Орест, договорив, выжидательно смотрел, рассчитывая теперь выслушать меня. Я уж точно не хотел заканчивать все это, отделавшись парой общих фраз, но копаться в своем прошлом, да еще и рассказывать
Я глубоко вздохнул, в один глоток выпил целую кружку и начал свой рассказ.
Глава пятая
Часть первая. Десять лет назад
Я всегда, с самых ранних лет, считал себя особенным. Думал, что мне предназначен высокий жребий. Чтобы питать мою уверенность, мне не нужны были доказательства, не требовались подтверждения, хватало того, что я знал себя и любил то, что знал. Кроме меня, этого не знал никто. Окружающие, и те никогда не принимали меня за своего. Меня не любили сверстники, а было время, травили и даже, случалось, поколачивали, собравшись группкой в несколько человек. Я никогда не искал такому поведению объяснения, оно меня и не беспокоило по-настоящему -- хотя со временем мне начало казаться, что те ребята, да и все люди вообще, видят во мне кровного врага. Я не такой как они, а значит, я зверь другого вида. Они понимают это по моим манерам, моим словам, моему голосу. Когда детство прошло, я и сам начал сомневаться, что моя непохожесть на других -- это что-то хорошее. Я особенный, да, но чем дальше, тем больше возникало свидетельств, что это не равносильно тому, чтобы быть лучшим.
Какова была моя радость, когда я узнал, что избран для того, чтобы вступить в ряды Ордена! Тогда я не думал ни о богатстве, ни о влиянии Ордена -- они заботили меня в последнюю очередь, хотя жили мы очень небогато, если не сказать бедно. Я не стеснялся этим.
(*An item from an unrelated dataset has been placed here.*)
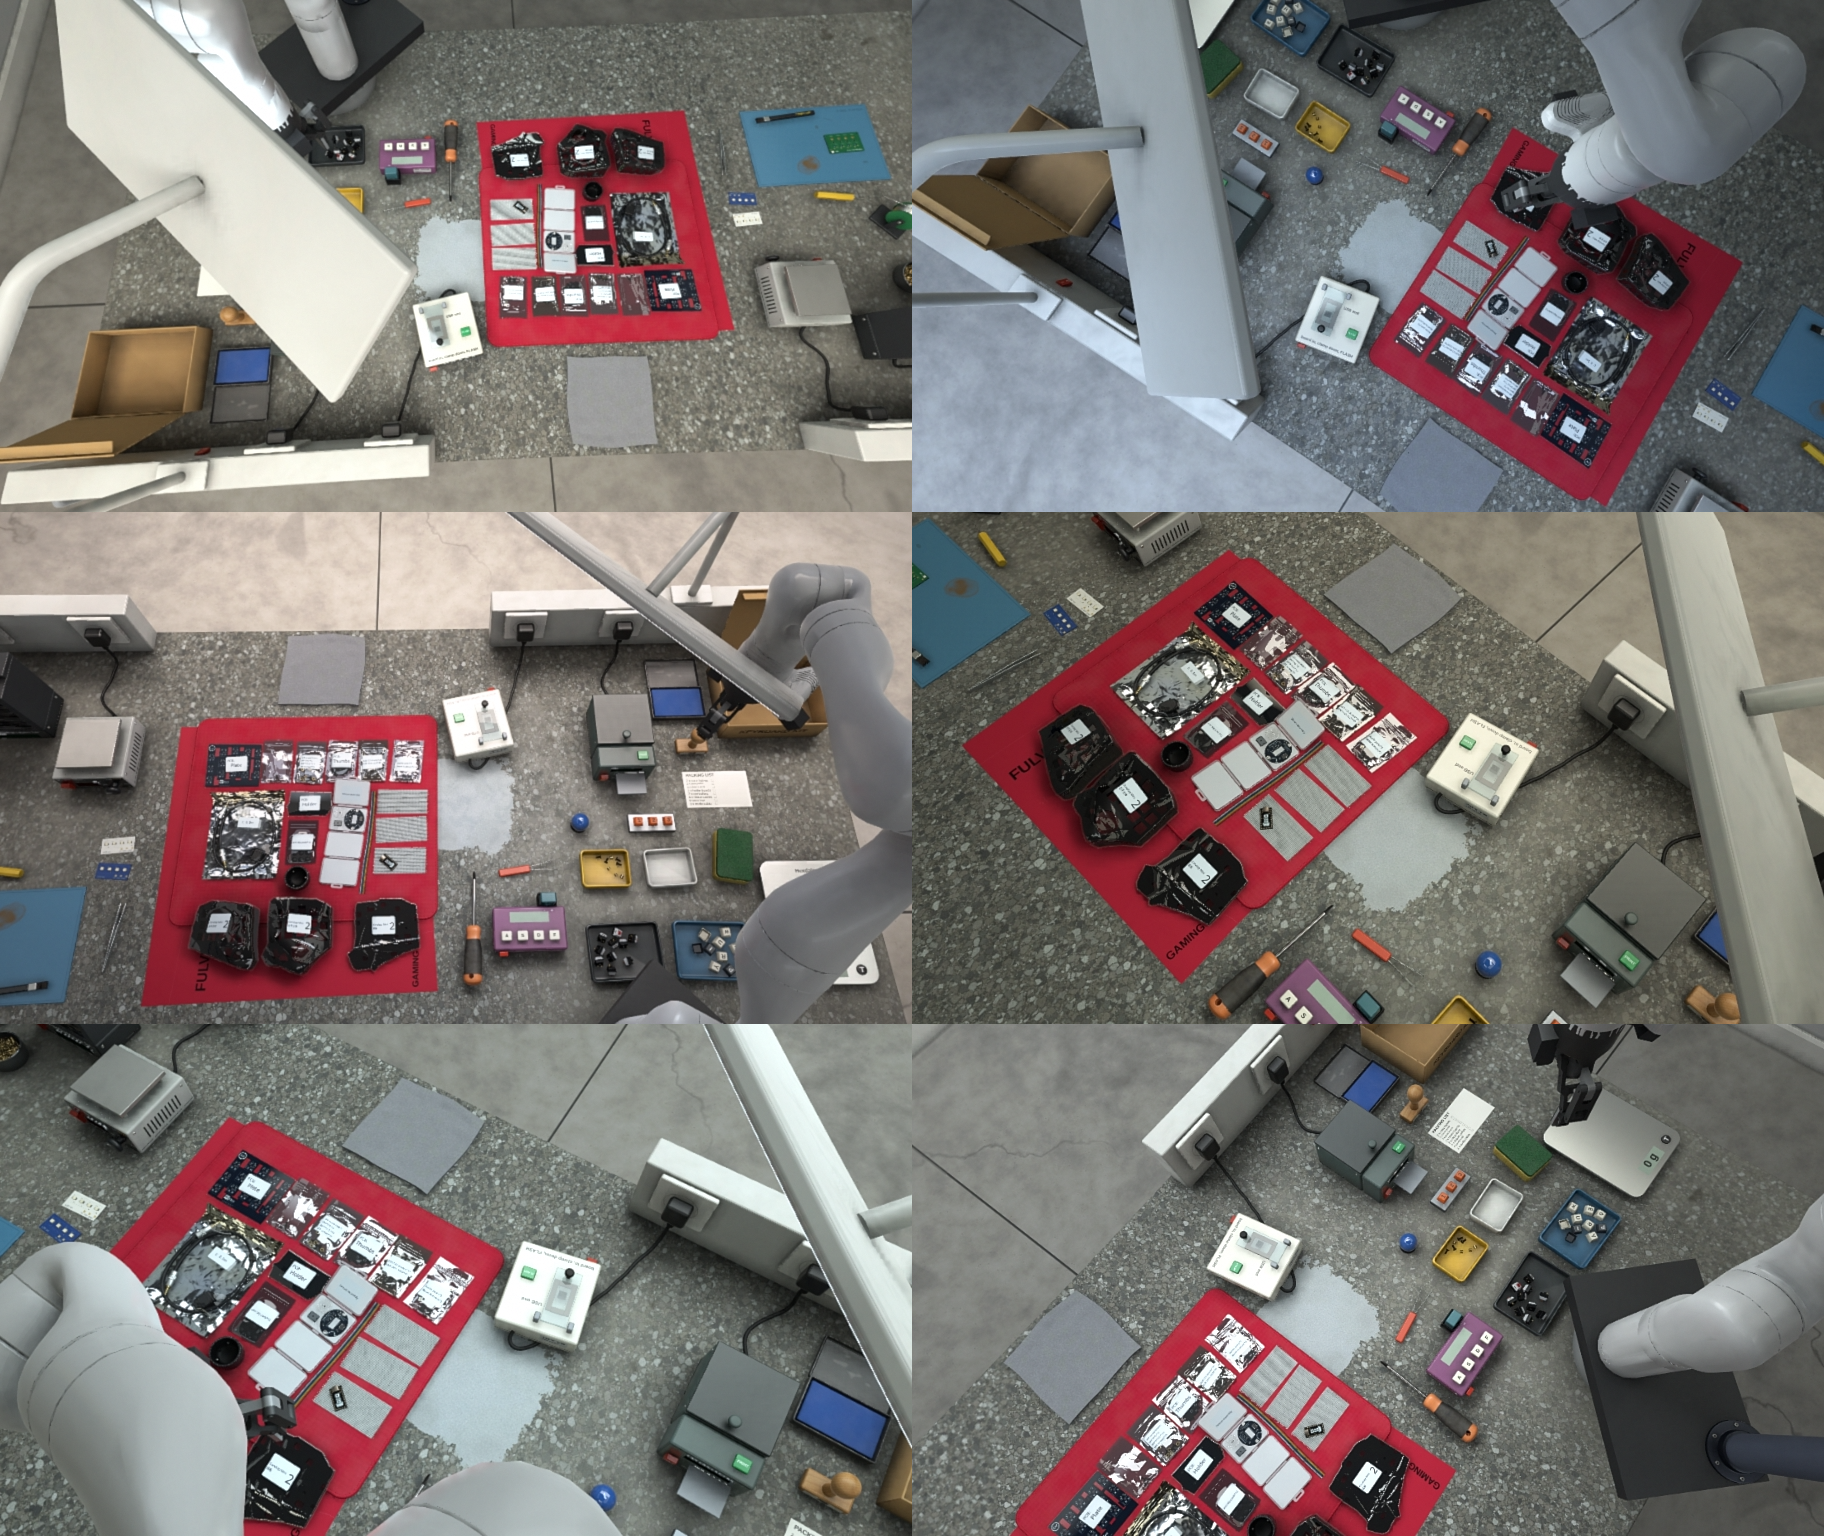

Главное это то, что я был избран -- стал избранником -- нет, с самого начала действительно превосходил всех тех, кто при одном упоминании Ордена замолкает. В последние дни, пока я еще не покинул родной дом, даже взрослые держались передо мной с некоторой опаской, которая и есть истинное уважение. Я наслаждался этой замечательной переменой. В ком-то другом могли бы родиться мысли о мести своим былым обидчикам, но не во мне. Я иду выше, а они и все их дела остаются позади.
Немного жалко было покидать свою мать, которая была моим единственным близким человеком все эти годы. Именно ей, а не мне, сообщили радостную новость первой, а уж она передала ее мне. Голос матери, которая четырнадцать лет растила меня одна, без помощи отца, дрожал от волнения, но в нем было больше облегчения, чем печали. Судьба рыцаря Ордена -- неизмеримо больше, чем она когда-либо могла дать мне, да и, конечно, для нее облегчение -- это не говоря о той помощи, которую я, в свою очередь, мог теперь оказать ей в будущем. Впоследствии я действительно обеспечил ей достойную старость, хотя редко писал письма и совсем перестал навещать -- я списывал это на занятость, но на самом деле меня тяготили связанные с ней воспоминания о моем детстве.